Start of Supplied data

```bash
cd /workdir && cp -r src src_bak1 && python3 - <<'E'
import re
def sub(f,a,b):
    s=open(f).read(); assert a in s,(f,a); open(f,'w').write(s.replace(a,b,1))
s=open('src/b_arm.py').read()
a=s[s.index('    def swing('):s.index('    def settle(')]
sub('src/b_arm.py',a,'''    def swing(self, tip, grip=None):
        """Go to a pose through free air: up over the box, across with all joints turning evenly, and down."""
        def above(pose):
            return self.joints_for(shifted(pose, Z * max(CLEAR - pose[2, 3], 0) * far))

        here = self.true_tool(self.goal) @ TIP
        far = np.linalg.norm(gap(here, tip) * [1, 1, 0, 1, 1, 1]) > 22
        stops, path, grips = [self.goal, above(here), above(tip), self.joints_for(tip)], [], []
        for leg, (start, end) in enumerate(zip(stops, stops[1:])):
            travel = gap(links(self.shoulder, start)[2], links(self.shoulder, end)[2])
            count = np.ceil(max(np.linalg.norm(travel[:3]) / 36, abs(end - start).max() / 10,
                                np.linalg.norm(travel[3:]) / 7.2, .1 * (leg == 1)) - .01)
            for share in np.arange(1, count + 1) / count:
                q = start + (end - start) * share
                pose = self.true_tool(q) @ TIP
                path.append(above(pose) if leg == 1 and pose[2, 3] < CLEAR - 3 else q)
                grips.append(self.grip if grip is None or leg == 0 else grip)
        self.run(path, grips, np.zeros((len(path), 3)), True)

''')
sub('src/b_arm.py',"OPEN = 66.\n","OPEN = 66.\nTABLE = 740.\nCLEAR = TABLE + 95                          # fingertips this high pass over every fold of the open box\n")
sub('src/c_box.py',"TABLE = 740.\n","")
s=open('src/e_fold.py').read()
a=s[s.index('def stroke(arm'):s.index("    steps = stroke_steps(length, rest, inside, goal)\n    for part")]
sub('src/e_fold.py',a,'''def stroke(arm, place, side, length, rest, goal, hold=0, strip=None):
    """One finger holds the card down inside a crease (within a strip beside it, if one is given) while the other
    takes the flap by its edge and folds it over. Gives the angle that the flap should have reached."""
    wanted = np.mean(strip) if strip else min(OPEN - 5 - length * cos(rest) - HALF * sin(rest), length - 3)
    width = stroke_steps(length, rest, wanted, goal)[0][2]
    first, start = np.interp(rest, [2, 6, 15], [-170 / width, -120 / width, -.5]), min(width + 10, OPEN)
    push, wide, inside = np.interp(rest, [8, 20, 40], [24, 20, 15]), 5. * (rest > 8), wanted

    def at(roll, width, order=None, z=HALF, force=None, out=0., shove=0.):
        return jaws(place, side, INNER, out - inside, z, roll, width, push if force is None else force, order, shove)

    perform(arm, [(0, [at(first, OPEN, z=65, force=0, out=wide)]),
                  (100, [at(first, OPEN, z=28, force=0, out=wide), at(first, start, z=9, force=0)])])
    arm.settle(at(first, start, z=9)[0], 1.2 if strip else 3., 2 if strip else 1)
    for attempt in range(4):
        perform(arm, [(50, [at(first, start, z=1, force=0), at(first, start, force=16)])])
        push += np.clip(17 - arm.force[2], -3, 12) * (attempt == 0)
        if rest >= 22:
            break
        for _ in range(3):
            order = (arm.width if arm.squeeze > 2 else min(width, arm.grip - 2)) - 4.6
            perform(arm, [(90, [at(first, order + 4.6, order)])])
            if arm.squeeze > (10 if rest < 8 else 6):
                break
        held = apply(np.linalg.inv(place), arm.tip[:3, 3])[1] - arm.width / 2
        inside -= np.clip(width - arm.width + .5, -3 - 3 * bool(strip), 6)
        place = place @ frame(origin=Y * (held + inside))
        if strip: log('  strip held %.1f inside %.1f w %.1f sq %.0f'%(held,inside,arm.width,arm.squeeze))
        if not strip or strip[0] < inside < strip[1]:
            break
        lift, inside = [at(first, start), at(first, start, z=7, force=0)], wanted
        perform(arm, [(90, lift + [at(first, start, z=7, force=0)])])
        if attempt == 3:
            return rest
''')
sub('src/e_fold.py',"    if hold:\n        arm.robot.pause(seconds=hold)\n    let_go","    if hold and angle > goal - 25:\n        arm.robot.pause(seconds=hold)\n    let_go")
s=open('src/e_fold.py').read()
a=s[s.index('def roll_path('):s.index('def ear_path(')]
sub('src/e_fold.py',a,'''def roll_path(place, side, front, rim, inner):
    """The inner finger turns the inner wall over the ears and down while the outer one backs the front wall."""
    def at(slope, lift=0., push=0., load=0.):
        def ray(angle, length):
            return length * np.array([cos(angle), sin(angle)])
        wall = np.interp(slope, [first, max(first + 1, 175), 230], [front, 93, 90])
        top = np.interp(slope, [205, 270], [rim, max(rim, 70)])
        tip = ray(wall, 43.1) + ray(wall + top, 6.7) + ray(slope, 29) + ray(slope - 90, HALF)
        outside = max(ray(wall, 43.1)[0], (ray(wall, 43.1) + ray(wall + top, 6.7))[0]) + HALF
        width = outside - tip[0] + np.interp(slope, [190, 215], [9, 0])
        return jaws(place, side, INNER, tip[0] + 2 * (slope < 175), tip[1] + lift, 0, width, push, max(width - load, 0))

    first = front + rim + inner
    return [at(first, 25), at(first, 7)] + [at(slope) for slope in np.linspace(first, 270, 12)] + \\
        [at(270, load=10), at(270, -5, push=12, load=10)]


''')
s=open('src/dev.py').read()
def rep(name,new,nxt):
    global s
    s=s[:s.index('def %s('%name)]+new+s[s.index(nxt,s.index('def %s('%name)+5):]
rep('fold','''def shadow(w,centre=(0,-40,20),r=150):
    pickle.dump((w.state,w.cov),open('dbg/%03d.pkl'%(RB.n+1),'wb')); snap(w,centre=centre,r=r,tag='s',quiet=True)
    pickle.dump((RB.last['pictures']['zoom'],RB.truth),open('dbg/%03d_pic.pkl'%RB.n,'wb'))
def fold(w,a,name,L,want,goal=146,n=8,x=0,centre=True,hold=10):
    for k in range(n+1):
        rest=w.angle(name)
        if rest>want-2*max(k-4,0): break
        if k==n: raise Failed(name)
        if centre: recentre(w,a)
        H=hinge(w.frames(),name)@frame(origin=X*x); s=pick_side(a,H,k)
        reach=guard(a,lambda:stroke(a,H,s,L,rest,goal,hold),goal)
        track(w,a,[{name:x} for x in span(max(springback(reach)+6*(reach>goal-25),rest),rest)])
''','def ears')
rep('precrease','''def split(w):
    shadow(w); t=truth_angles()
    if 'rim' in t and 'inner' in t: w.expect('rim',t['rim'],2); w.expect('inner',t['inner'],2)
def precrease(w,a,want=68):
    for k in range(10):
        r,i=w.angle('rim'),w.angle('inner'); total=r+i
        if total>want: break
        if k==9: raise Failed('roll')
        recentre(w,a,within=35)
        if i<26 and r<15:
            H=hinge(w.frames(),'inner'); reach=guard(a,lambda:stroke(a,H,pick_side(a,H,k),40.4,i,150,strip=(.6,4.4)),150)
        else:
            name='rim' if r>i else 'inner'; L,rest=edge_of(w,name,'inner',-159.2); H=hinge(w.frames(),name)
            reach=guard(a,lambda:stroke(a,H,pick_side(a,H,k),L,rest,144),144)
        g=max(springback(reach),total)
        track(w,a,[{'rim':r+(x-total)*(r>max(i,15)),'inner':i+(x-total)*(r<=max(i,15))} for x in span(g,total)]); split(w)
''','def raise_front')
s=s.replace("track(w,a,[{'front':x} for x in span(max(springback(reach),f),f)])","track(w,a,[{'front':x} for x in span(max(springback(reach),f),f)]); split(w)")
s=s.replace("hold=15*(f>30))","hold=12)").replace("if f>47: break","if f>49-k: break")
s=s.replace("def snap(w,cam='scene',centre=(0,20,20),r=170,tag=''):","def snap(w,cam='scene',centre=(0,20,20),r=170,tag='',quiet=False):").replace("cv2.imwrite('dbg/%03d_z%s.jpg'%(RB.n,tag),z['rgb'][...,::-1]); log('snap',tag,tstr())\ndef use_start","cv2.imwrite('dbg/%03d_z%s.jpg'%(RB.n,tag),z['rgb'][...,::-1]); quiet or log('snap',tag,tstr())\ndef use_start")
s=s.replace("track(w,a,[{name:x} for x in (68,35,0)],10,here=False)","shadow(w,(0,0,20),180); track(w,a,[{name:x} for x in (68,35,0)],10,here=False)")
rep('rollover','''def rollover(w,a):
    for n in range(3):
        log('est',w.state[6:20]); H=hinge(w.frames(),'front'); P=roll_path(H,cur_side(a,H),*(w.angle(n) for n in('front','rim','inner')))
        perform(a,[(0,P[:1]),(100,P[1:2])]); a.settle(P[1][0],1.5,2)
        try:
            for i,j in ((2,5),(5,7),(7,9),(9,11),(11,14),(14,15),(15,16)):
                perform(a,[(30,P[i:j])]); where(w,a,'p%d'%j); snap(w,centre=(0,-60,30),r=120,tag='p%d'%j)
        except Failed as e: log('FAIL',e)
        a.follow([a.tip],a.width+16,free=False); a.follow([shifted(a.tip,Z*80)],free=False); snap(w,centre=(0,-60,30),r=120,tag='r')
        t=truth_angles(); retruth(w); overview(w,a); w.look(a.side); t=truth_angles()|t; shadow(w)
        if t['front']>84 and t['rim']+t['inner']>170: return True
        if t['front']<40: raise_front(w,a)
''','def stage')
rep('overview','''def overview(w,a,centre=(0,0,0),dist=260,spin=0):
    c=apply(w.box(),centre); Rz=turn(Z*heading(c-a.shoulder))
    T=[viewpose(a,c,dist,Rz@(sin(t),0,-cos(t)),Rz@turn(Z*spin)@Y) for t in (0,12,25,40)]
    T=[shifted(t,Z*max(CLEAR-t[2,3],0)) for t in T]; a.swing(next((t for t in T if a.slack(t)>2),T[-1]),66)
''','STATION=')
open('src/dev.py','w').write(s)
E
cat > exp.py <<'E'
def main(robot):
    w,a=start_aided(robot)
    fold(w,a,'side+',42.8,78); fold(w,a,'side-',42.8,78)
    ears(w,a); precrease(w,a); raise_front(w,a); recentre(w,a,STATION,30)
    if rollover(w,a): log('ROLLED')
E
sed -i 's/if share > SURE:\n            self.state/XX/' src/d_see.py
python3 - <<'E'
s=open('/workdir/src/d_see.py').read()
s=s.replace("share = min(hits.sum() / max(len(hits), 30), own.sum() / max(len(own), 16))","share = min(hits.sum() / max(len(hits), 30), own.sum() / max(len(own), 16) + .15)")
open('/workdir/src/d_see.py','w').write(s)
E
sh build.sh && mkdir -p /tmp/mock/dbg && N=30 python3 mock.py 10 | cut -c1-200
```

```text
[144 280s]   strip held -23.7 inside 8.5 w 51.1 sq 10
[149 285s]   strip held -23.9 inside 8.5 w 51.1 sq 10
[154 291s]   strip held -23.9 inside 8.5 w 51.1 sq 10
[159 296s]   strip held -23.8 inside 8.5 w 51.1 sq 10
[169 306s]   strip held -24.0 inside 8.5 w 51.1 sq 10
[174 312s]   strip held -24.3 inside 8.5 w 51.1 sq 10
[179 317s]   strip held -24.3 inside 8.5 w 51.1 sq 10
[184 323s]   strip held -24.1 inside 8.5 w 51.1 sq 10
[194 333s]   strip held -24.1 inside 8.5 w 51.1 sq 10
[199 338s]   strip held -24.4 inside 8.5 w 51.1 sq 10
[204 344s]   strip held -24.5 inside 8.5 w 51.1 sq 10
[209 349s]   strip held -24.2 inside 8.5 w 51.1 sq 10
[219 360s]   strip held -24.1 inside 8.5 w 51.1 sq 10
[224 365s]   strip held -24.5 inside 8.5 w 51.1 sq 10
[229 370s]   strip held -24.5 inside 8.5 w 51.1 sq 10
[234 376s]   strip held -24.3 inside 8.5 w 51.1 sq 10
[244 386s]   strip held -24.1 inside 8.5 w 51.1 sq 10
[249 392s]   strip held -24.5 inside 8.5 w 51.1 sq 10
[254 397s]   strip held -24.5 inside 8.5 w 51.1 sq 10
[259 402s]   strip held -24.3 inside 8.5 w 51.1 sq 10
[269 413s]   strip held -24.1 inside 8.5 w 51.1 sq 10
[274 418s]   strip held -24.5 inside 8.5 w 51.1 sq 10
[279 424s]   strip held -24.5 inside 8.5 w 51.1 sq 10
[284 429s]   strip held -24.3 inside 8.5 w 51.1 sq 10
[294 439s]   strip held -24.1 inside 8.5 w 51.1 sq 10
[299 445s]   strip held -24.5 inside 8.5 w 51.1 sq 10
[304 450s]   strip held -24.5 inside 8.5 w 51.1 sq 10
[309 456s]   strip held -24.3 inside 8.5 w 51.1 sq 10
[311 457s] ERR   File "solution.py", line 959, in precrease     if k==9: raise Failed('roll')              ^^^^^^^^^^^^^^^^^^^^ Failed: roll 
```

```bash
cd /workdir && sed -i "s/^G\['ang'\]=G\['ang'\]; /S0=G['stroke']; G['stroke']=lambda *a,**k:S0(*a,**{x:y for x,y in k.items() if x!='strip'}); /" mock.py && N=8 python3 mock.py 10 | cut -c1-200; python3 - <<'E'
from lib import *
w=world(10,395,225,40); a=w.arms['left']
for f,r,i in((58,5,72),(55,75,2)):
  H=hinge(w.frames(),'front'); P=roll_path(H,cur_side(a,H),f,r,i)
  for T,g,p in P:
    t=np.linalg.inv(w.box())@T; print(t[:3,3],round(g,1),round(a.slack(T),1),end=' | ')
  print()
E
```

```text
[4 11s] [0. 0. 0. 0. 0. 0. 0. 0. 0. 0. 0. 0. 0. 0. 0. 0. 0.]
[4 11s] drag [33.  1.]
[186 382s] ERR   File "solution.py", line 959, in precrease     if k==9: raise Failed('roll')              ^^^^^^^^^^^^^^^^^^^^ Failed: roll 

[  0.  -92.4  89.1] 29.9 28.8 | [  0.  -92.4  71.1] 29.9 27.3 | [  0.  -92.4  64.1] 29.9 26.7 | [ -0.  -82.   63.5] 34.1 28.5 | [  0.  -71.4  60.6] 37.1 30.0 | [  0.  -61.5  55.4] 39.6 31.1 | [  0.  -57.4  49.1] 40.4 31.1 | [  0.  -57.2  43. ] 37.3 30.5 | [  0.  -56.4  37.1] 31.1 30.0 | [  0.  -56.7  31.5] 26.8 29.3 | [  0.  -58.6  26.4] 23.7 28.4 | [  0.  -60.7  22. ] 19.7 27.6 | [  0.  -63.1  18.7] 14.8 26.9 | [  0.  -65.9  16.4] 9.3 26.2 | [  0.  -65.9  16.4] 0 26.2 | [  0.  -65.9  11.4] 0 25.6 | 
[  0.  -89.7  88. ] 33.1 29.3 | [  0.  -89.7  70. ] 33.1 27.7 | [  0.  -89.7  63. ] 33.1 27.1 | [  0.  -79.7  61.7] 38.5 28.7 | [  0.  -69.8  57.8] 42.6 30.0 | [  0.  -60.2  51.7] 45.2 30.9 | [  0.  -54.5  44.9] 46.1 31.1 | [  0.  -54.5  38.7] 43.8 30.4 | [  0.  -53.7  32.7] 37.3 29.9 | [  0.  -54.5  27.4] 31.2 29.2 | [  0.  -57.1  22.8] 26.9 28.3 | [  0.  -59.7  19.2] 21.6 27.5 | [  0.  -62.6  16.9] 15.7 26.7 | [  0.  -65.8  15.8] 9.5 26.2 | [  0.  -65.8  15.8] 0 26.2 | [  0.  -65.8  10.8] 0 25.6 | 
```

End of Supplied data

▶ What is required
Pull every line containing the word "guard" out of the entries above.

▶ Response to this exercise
        reach=guard(a,lambda:stroke(a,H,s,L,rest,goal,hold),goal)
            H=hinge(w.frames(),'inner'); reach=guard(a,lambda:stroke(a,H,pick_side(a,H,k),40.4,i,150,strip=(.6,4.4)),150)
            reach=guard(a,lambda:stroke(a,H,pick_side(a,H,k),L,rest,144),144)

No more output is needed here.